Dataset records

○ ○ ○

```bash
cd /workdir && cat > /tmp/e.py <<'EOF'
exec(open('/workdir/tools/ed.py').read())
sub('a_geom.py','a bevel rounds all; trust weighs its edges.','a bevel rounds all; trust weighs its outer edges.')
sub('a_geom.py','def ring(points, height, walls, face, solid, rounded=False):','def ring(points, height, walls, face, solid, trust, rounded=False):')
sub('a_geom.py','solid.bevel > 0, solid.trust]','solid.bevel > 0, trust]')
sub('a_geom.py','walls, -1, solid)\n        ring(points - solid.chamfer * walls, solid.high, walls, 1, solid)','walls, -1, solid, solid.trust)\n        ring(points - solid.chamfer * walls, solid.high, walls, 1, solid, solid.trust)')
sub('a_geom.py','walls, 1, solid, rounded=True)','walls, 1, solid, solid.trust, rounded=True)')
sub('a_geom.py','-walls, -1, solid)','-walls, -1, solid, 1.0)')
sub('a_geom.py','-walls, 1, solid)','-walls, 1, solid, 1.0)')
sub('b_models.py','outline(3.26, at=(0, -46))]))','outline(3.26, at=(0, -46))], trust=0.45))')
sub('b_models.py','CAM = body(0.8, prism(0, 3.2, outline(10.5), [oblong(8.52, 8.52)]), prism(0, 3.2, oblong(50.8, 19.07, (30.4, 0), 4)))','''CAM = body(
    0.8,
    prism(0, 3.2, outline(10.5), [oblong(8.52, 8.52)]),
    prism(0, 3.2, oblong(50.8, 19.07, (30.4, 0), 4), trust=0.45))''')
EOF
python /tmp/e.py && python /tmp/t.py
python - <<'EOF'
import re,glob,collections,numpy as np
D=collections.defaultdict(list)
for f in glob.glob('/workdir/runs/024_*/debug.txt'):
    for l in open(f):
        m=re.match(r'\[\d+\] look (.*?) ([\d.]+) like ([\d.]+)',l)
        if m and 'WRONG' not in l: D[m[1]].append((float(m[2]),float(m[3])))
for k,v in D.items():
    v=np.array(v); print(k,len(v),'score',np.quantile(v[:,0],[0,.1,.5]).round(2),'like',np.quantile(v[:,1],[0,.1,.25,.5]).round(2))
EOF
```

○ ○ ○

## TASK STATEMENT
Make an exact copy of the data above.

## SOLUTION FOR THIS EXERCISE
```bash
cd /workdir && cat > /tmp/e.py <<'EOF'
exec(open('/workdir/tools/ed.py').read())
sub('a_geom.py','a bevel rounds all; trust weighs its edges.','a bevel rounds all; trust weighs its outer edges.')
sub('a_geom.py','def ring(points, height, walls, face, solid, rounded=False):','def ring(points, height, walls, face, solid, trust, rounded=False):')
sub('a_geom.py','solid.bevel > 0, solid.trust]','solid.bevel > 0, trust]')
sub('a_geom.py','walls, -1, solid)\n        ring(points - solid.chamfer * walls, solid.high, walls, 1, solid)','walls, -1, solid, solid.trust)\n        ring(points - solid.chamfer * walls, solid.high, walls, 1, solid, solid.trust)')
sub('a_geom.py','walls, 1, solid, rounded=True)','walls, 1, solid, solid.trust, rounded=True)')
sub('a_geom.py','-walls, -1, solid)','-walls, -1, solid, 1.0)')
sub('a_geom.py','-walls, 1, solid)','-walls, 1, solid, 1.0)')
sub('b_models.py','outline(3.26, at=(0, -46))]))','outline(3.26, at=(0, -46))], trust=0.45))')
sub('b_models.py','CAM = body(0.8, prism(0, 3.2, outline(10.5), [oblong(8.52, 8.52)]), prism(0, 3.2, oblong(50.8, 19.07, (30.4, 0), 4)))','''CAM = body(
    0.8,
    prism(0, 3.2, outline(10.5), [oblong(8.52, 8.52)]),
    prism(0, 3.2, oblong(50.8, 19.07, (30.4, 0), 4), trust=0.45))''')
EOF
python /tmp/e.py && python /tmp/t.py
python - <<'EOF'
import re,glob,collections,numpy as np
D=collections.defaultdict(list)
for f in glob.glob('/workdir/runs/024_*/debug.txt'):
    for l in open(f):
        m=re.match(r'\[\d+\] look (.*?) ([\d.]+) like ([\d.]+)',l)
        if m and 'WRONG' not in l: D[m[1]].append((float(m[2]),float(m[3])))
for k,v in D.items():
    v=np.array(v); print(k,len(v),'score',np.quantile(v[:,0],[0,.1,.5]).round(2),'like',np.quantile(v[:,1],[0,.1,.25,.5]).round(2))
EOF
```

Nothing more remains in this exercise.